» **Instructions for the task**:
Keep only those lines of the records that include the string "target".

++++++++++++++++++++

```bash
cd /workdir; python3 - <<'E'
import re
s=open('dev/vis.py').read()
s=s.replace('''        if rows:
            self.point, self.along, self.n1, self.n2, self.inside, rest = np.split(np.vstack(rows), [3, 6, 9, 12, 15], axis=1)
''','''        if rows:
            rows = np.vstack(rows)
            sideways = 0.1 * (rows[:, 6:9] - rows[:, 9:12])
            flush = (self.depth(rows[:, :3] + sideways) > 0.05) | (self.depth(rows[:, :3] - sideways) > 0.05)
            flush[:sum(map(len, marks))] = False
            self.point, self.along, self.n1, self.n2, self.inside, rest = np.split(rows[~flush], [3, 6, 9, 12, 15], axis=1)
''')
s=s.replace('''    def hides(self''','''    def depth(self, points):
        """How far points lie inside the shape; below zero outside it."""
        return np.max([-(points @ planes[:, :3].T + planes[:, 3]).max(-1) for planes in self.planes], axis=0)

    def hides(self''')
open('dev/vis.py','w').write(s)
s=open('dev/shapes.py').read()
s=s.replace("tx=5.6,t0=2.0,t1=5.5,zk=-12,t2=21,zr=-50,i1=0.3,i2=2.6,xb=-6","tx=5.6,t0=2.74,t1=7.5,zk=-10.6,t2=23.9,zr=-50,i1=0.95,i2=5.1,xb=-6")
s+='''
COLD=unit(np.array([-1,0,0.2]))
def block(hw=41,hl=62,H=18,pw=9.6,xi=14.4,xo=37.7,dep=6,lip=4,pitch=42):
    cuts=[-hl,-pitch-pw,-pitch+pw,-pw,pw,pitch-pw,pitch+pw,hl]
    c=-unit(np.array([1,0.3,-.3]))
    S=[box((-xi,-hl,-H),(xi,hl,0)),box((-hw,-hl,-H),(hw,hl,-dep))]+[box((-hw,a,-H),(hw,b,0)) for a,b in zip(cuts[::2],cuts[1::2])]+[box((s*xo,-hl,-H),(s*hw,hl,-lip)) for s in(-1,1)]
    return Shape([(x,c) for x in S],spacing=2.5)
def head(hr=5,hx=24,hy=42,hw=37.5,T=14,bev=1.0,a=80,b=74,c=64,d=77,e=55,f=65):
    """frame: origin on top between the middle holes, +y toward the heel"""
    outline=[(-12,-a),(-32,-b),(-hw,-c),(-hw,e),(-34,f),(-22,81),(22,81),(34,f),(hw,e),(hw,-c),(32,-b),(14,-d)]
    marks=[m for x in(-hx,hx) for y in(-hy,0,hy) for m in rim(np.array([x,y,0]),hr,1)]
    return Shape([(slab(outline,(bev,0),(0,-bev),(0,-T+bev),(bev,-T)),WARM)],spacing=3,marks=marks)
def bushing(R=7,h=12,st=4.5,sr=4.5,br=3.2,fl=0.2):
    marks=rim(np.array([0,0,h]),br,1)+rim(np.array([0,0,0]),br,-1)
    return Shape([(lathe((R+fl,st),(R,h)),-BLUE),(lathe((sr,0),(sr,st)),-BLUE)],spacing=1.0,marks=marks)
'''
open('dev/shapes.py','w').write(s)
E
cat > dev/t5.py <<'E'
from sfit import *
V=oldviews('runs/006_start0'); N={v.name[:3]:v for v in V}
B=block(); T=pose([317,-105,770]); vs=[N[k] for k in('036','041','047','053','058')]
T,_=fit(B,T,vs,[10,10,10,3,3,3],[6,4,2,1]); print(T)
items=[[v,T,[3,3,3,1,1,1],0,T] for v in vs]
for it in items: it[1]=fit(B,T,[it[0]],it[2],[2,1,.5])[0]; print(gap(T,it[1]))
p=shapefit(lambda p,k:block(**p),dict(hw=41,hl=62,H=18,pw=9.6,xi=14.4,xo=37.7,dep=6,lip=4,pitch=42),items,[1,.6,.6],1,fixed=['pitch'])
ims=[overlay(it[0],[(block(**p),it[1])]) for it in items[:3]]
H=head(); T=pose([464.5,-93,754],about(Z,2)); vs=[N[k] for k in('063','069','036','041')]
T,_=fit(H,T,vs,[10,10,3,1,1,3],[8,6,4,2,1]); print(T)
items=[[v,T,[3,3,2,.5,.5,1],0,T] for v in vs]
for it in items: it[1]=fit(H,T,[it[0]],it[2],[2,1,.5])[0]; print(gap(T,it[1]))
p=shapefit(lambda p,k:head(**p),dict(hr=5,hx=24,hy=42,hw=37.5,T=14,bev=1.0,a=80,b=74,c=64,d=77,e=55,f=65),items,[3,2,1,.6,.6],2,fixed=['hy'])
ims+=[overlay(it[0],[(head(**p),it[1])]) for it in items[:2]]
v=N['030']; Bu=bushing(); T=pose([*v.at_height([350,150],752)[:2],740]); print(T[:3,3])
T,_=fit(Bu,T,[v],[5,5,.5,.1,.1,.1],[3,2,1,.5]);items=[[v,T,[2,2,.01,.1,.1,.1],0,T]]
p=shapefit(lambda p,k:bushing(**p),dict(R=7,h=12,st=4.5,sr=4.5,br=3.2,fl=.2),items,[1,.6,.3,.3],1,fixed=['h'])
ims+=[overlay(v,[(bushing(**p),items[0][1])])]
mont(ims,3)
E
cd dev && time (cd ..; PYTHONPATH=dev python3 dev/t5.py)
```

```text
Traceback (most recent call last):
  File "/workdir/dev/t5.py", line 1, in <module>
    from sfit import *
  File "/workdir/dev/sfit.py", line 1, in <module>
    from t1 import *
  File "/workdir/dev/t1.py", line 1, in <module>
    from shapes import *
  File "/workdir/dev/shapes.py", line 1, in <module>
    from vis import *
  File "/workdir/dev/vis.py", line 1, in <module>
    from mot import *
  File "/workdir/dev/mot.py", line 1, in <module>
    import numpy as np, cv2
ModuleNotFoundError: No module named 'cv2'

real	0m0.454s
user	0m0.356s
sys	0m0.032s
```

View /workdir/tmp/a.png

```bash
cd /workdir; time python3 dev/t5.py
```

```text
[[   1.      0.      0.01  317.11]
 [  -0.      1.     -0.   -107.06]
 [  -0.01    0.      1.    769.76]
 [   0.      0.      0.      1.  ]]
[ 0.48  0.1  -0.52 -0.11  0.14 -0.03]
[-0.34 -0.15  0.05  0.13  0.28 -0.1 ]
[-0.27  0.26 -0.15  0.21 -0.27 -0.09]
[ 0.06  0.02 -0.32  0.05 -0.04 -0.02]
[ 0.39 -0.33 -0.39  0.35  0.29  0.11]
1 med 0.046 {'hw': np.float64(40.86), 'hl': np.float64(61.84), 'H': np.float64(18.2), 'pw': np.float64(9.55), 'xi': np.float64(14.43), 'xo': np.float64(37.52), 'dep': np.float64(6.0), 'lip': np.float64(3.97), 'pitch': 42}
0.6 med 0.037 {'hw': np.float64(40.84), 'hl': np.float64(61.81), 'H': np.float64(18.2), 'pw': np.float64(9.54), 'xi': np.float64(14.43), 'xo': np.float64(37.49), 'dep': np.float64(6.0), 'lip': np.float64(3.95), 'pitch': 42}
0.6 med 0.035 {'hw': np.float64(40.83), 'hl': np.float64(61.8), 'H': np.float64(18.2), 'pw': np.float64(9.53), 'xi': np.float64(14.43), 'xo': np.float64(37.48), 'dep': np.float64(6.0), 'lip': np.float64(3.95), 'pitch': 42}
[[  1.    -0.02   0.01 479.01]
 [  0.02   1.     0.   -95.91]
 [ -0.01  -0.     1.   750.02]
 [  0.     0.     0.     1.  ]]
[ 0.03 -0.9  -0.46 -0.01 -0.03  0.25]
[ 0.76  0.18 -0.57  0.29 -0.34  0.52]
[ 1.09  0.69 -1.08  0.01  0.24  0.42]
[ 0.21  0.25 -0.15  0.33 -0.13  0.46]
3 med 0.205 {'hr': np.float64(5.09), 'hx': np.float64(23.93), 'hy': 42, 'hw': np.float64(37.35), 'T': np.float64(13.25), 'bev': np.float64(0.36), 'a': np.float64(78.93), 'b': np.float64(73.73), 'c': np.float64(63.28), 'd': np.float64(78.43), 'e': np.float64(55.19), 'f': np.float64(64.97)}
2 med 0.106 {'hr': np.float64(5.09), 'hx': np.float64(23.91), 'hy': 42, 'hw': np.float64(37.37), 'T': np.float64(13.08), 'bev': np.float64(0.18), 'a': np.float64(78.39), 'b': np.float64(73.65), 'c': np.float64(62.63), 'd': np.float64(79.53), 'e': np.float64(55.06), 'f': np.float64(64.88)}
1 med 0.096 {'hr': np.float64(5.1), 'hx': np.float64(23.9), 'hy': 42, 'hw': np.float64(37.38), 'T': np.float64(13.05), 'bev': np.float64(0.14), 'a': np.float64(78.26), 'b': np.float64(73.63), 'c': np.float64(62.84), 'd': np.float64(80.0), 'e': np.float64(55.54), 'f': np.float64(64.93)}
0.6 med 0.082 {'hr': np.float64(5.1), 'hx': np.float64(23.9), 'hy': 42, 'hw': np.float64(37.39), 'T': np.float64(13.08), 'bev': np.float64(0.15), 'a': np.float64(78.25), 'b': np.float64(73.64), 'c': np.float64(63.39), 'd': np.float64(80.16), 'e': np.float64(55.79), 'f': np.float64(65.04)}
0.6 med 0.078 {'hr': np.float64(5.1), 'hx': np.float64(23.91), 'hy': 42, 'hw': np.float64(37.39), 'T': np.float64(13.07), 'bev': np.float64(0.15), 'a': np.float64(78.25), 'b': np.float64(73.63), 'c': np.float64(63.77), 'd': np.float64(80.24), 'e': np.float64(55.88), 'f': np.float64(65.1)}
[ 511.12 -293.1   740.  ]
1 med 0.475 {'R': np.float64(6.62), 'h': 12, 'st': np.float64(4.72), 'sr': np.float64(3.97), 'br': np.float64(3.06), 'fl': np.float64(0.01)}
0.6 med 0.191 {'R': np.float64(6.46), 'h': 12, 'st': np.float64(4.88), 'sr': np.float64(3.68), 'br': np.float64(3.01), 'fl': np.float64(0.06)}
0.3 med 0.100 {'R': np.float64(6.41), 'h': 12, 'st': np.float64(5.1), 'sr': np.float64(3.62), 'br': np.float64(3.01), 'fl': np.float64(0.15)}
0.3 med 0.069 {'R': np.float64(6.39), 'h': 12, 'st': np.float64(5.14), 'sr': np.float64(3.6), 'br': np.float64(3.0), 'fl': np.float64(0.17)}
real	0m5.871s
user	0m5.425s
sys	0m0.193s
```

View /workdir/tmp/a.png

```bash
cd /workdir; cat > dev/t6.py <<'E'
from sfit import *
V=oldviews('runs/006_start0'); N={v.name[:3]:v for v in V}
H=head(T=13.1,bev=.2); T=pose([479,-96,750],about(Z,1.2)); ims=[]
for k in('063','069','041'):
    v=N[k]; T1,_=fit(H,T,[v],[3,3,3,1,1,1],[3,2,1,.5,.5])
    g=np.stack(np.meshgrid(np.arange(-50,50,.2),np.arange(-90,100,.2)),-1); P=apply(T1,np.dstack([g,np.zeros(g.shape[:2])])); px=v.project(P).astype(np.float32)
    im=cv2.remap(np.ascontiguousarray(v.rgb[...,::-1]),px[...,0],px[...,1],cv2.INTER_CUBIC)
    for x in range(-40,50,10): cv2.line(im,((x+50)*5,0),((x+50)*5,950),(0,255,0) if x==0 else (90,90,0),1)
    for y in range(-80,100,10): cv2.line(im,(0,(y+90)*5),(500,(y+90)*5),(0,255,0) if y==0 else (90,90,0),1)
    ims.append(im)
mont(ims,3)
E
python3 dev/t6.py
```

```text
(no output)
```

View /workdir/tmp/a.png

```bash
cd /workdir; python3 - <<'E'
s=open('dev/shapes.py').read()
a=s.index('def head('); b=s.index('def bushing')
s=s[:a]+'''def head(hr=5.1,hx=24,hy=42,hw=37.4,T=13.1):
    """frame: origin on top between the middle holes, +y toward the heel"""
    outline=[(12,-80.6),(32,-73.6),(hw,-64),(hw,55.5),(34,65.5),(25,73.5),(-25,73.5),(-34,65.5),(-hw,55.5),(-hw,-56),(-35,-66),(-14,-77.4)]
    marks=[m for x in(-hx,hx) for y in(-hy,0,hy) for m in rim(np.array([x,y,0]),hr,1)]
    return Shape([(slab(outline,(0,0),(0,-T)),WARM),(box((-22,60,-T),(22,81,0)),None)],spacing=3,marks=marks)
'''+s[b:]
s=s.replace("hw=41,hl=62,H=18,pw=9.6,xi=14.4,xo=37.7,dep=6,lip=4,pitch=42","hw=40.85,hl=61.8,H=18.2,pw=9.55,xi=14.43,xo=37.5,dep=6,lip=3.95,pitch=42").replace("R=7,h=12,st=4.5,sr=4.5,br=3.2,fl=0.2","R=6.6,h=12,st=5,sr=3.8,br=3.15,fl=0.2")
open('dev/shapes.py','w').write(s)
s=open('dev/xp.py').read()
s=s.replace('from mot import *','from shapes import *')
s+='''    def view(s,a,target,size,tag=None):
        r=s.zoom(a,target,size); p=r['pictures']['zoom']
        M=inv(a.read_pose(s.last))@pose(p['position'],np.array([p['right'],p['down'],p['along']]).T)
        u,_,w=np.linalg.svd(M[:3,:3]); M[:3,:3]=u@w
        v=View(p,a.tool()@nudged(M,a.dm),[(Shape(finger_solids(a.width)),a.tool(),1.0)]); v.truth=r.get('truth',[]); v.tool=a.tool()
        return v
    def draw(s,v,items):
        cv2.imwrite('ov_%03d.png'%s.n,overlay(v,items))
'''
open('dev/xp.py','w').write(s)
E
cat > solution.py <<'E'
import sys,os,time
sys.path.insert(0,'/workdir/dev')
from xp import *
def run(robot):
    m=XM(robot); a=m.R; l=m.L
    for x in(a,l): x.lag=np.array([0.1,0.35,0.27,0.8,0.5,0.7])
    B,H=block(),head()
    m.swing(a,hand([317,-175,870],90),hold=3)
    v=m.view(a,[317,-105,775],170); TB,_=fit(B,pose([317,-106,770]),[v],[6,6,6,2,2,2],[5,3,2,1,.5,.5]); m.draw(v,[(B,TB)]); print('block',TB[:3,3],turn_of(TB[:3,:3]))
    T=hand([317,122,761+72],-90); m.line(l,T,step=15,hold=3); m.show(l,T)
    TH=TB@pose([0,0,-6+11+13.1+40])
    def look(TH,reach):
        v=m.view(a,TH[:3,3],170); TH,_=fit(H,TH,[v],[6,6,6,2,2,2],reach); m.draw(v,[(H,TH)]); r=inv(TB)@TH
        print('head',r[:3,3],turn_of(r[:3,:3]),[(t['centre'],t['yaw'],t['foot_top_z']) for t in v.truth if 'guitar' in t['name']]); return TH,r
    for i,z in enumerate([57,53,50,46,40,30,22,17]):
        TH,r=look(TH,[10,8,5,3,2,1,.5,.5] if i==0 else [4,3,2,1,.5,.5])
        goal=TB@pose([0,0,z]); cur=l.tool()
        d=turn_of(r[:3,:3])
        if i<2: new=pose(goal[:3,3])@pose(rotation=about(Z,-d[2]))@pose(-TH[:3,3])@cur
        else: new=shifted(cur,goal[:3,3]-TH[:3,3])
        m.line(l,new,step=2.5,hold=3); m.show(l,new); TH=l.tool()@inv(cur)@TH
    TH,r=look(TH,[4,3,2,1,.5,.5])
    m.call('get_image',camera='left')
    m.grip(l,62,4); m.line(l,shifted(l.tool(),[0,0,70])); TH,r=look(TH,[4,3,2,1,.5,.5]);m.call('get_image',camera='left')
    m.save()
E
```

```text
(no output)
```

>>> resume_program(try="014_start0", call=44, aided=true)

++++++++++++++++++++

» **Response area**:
s+='''    def view(s,a,target,size,tag=None):
        r=s.zoom(a,target,size); p=r['pictures']['zoom']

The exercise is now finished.